Crown aims to try four accused in Alberta border blockade case at once

·2 min read

LETHBRIDGE, ALBERTA — One of four men charged with conspiracy to commit murder at a border blockade protest in southern Alberta has run into a roadblock trying to set an early trial date.

Christopher Lysak, 48, previously waived his right to a preliminary hearing and elected to be tried by a judge and jury in the Court of Queen's Bench.

Lysak, who is also charged with uttering threats, possession of a weapon and mischief to property over $5000, was also denied bail.

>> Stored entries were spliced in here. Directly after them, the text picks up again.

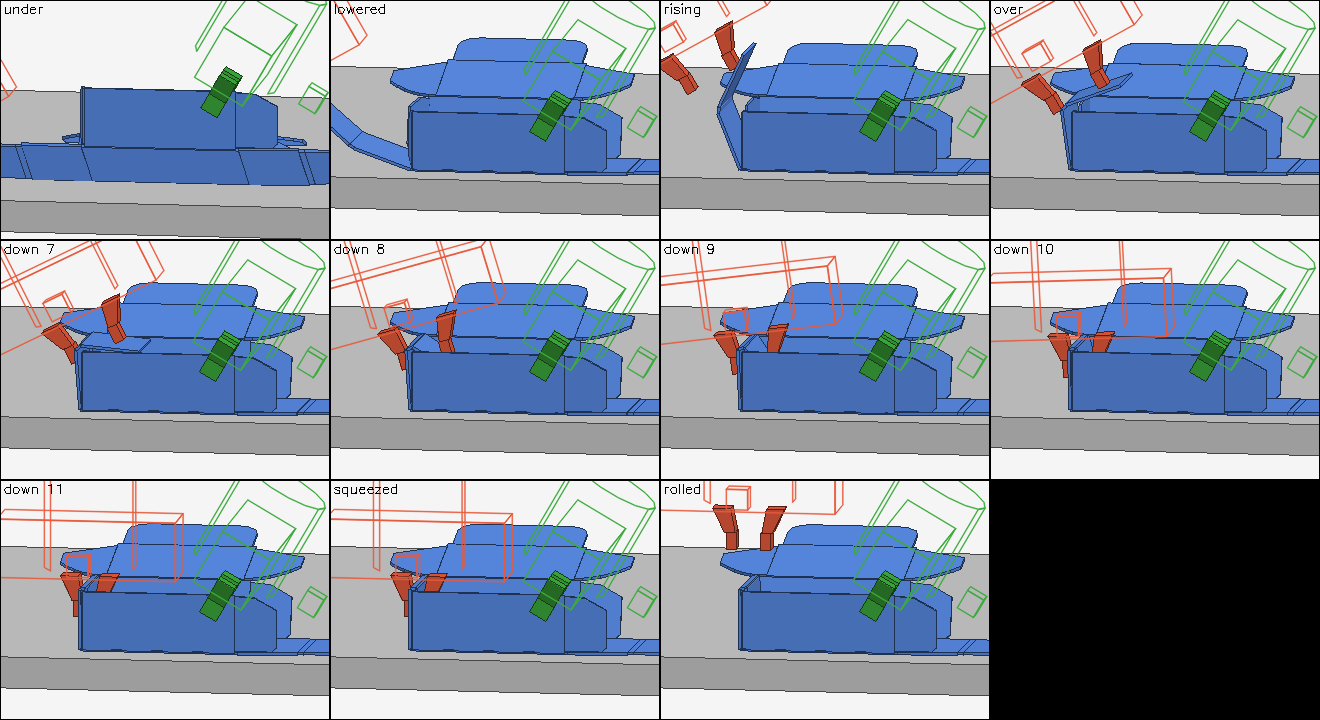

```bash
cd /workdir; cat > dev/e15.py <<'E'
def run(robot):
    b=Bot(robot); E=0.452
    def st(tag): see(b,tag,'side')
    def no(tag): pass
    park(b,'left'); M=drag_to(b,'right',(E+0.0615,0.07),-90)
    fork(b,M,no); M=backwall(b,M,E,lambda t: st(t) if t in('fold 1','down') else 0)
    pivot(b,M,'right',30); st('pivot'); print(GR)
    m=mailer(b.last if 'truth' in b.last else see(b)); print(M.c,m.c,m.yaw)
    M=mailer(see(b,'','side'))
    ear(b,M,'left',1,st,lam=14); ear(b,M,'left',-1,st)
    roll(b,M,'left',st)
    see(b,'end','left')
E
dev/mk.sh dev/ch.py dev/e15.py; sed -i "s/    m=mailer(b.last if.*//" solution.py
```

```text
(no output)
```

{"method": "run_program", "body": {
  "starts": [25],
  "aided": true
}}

Alias Sanders, acting on behalf of Lysak's lawyer, Jim Lutz, requested Monday that a trial date be set since Lysak remains in custody.

"He would like to set a date now," Sanders told Justice Robert Armstrong.

But Crown prosecutor Matt Dalidowicz opposed the move, saying the plan is to try Lysak, Chris Carbert, Anthony Olienick and Jerry Morin at the same time.

"The Crown anticipates joining Mr. Lysak with three other co-conspirators... all three of those individuals are still at provincial court," he said.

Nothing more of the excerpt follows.